- Born: December 31, 1925 Cleveland, Ohio, U.S.
- Died: August 16, 2019 (aged 93) Belmont, Massachusetts, U.S.
- Education: Harvard University (A.B., 1947; Ph.D., 1950)
- Known for: Cold Big Bang
- Awards: Member of the American Academy of Arts and Sciences
- Scientific career
- Fields: Astrophysics
- Workplaces: Harvard University
- Thesis: Two problems in the theory of atomic spectra: orbit-orbit interaction and central fields (1950)
- Doctoral advisor: Donald H. Menzel
- Notable students: Carlos Varsavsky Joseph Silk

= David Layzer =

American astrophysicist and cosmologist (1925–2019)

David Raymond Layzer (December 31, 1925 – August 16, 2019) was an American astrophysicist, cosmologist, and the Donald H. Menzel Professor Emeritus of Astronomy at Harvard University.

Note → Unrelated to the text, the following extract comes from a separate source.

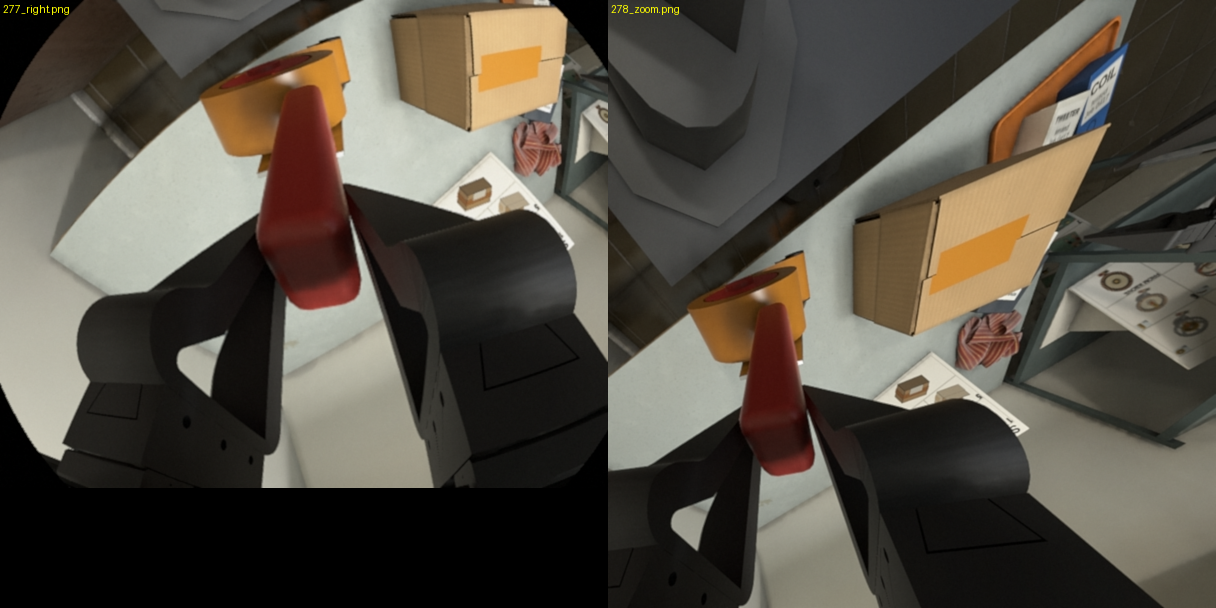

Layzer was born in Cleveland, Ohio and received his education at Harvard University. He was awarded a Ph.D. in 1950 with a thesis titled, Two problems in the theory of atomic spectra: orbit-orbit interaction and central fields. He is known for his cosmological theory of the expansion of the universe, which postulates that its order and information are increasing despite the second law of thermodynamics.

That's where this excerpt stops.